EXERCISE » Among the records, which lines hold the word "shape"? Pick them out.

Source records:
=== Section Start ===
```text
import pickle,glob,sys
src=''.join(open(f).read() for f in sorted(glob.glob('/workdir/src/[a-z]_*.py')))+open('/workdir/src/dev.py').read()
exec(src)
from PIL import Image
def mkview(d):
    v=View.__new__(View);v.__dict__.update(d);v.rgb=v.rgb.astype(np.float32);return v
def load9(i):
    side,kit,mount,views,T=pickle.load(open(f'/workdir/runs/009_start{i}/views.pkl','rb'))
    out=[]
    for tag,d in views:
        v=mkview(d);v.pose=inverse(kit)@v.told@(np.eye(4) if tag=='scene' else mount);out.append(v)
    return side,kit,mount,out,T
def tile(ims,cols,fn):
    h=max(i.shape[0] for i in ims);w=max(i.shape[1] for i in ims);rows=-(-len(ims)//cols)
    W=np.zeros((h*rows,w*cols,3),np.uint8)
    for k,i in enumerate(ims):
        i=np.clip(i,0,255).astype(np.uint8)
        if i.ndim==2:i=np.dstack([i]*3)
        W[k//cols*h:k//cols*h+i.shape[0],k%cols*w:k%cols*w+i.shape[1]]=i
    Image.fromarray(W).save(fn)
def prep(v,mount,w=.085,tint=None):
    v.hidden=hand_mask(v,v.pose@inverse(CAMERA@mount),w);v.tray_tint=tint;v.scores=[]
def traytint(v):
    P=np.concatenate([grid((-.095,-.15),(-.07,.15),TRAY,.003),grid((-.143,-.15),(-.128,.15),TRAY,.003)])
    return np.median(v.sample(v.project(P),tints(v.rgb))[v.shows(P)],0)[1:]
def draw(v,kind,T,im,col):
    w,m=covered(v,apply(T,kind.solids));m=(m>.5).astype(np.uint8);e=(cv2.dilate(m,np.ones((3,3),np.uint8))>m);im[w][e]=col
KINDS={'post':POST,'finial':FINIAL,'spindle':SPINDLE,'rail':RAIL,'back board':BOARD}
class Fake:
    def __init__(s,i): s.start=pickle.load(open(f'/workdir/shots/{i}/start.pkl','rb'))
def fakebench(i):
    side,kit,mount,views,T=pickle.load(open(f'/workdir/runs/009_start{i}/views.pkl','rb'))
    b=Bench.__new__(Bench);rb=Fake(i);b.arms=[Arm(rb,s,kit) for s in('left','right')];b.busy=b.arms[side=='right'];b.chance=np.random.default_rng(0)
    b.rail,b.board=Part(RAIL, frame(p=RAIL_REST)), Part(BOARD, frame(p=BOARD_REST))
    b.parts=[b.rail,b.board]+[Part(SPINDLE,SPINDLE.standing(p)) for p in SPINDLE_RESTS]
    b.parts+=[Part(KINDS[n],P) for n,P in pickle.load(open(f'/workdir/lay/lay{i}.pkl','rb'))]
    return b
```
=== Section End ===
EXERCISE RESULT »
    h=max(i.shape[0] for i in ims);w=max(i.shape[1] for i in ims);rows=-(-len(ims)//cols)
        W[k//cols*h:k//cols*h+i.shape[0],k%cols*w:k%cols*w+i.shape[1]]=i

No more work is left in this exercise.